Mit dem Faktor-Zertifikat Long auf Deutsche Lufthansa hat der Anleger die Möglichkeit überproportional an steigenden Kursen der zugrunde liegenden Aktie zu partizipieren. Im Gegenzug nimmt der Anleger aber auch überproportional an fallenden Kursen der zugrunde liegenden Aktie teil.

Falls die zugrunde liegende Aktie die Reset Barriere unterschreitet, liegt ein Reset Ereignis vor und es wird ein Hedging-Wert ermittelt. Dieser Wert ergibt sich aufgrund der für die Aktie abgeschlossenen Hedgingvereinbarungen erzielten Preise, wie in den Endgültigen Bedingungen näher beschrieben. Wenn dieser Hedging-Wert über dem letzten unmittelbar vor dem Eintritt des Reset Ereignisses anwendbaren Basispreis liegt, werden bestimmte Werte des Faktor-Zertifikats angepasst, wie in den Endgültigen Bedingungen näher beschrieben.

Wenn allerdings der Hedging-Wert unter dem letzten unmittelbar vor dem Eintritt des Reset Ereignisses anwendbaren Basispreis liegt oder diesem entspricht, so steht es der Emittentin frei, vorbehaltlich einer wirksamen Ausübung des Ausübungsrechts des Gläubigers oder einer Mitteilung einer Kündigung durch die Emittentin, die Wertpapiere mit sofortiger Wirkung vollständig, jedoch nicht teilweise, durch Mitteilung an die Gläubiger zu kündigen (eine sogenannte Reset Ereignis Kündigung).
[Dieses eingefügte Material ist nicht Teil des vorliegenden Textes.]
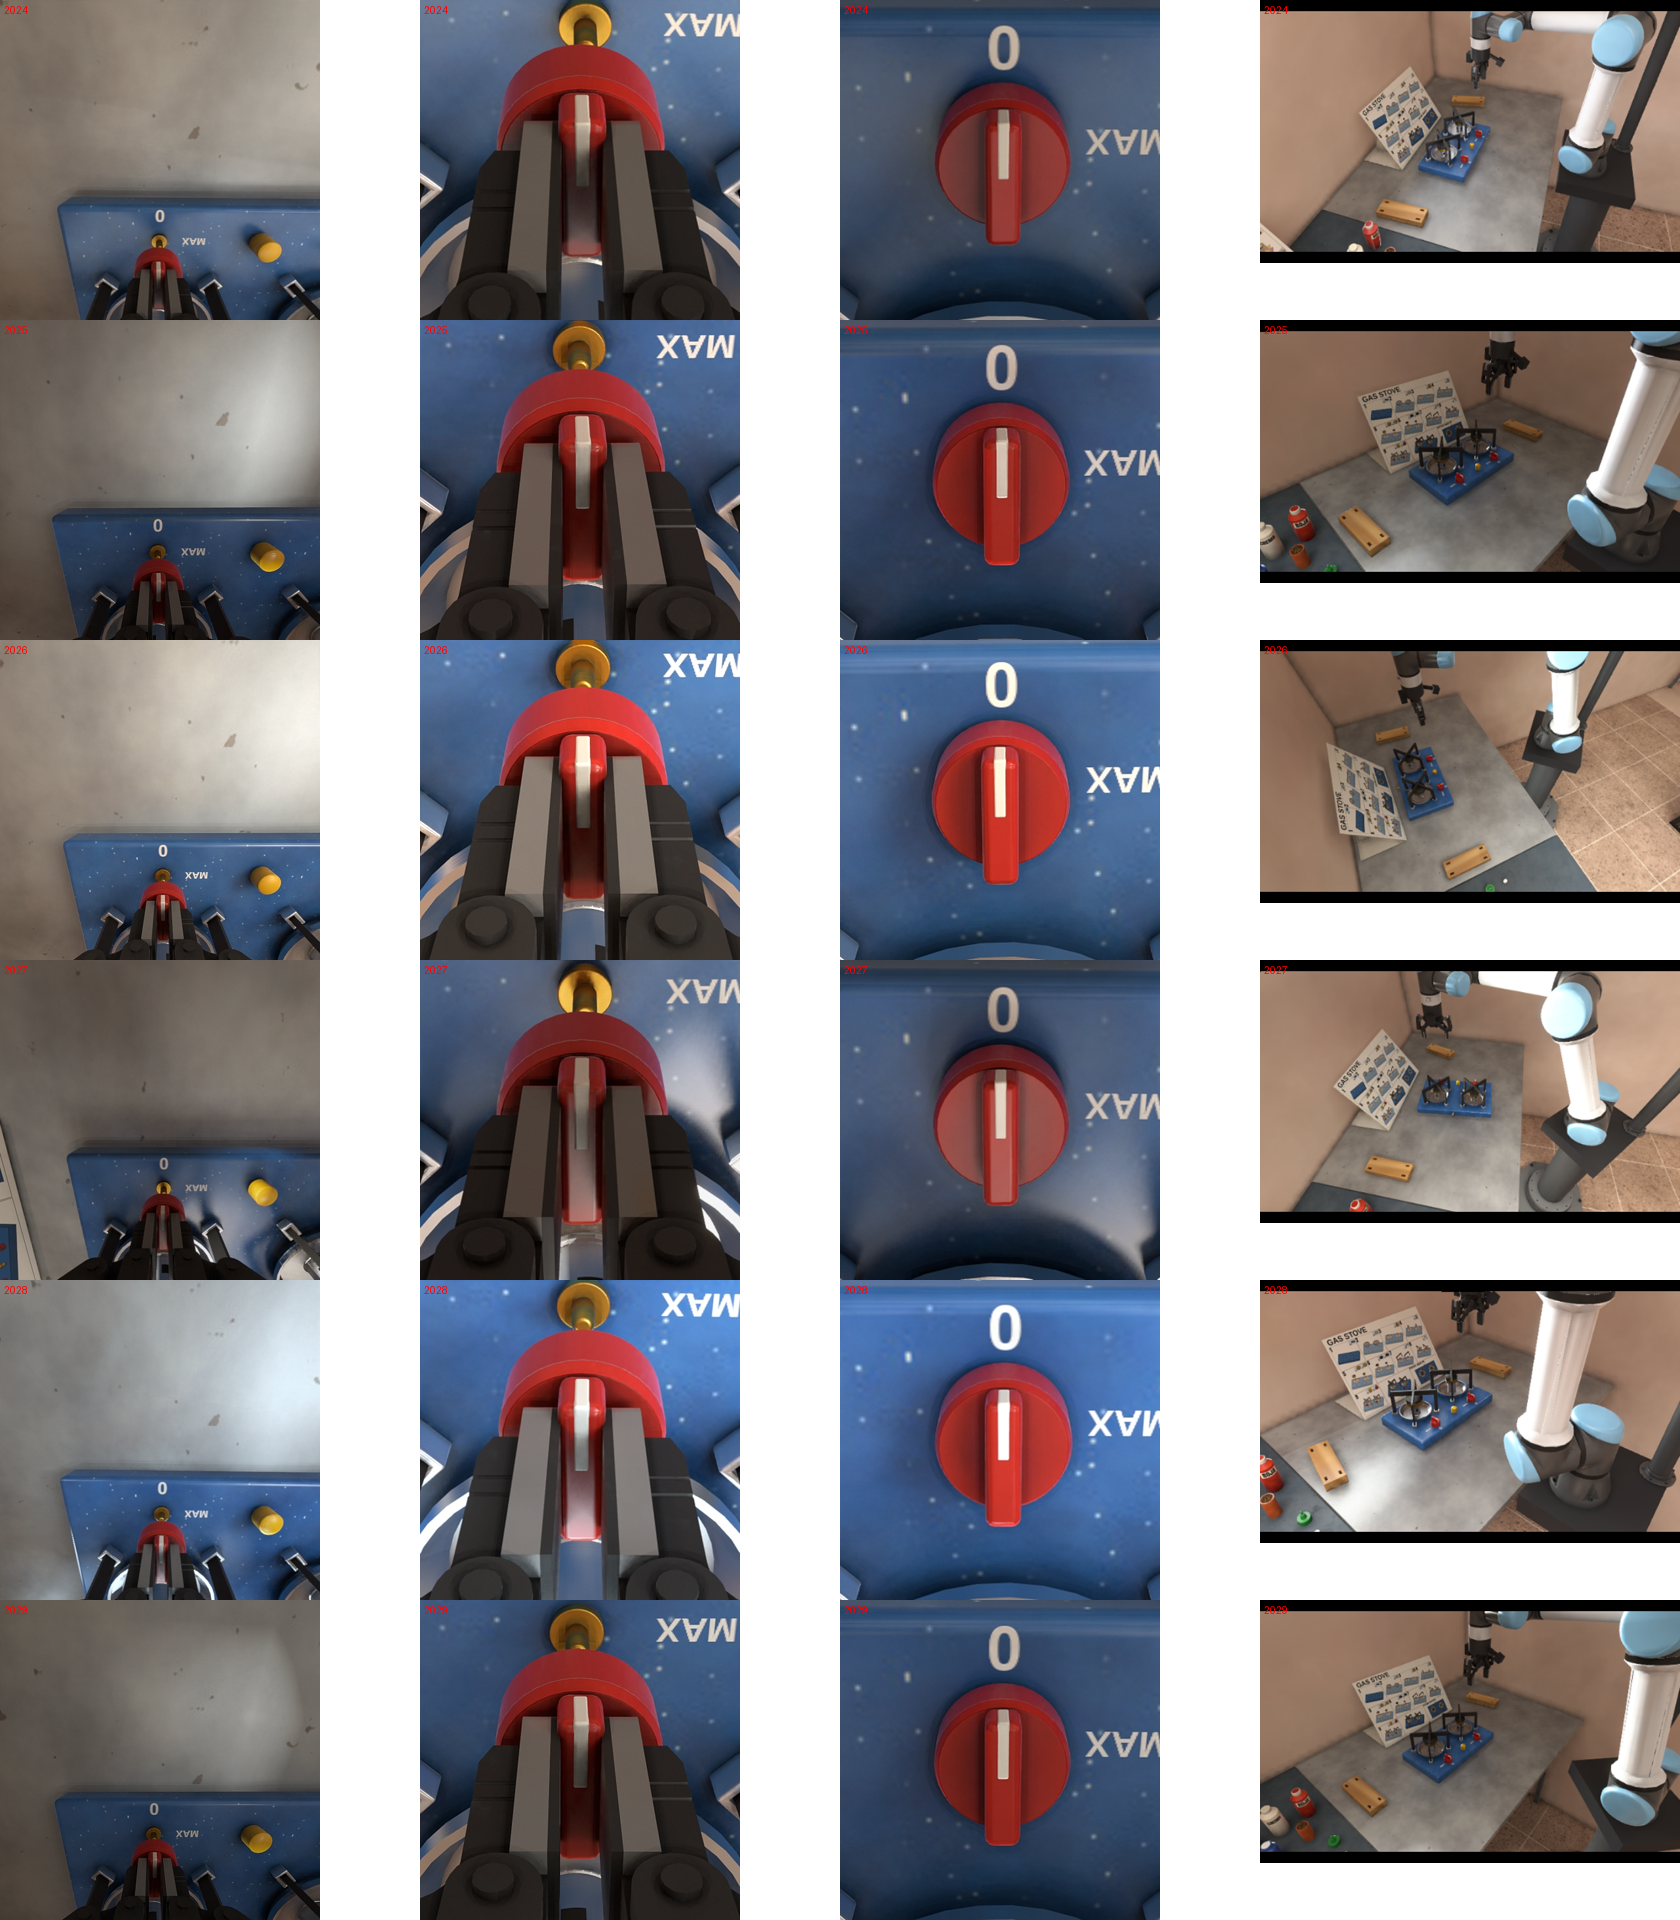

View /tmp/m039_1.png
Als Folge der Ausübung einer Reset Ereignis Kündigung durch die Emittentin wird das Produkt mit sofortiger Wirkung beendet und der Mindestbetrag ausgezahlt, wodurch es zum Totalverlust kommt.

Sowohl die Reset Barriere als auch der Basispreis sind nicht konstant. Nach anfänglicher Bestimmung dieser Werte werden, wie in den Endgültigen Bedingungen festgelegt, Anpassungen erfolgen. Der aktuelle Wert der Reset Barriere und des Basispreises sind der obigen Tabelle zu entnehmen.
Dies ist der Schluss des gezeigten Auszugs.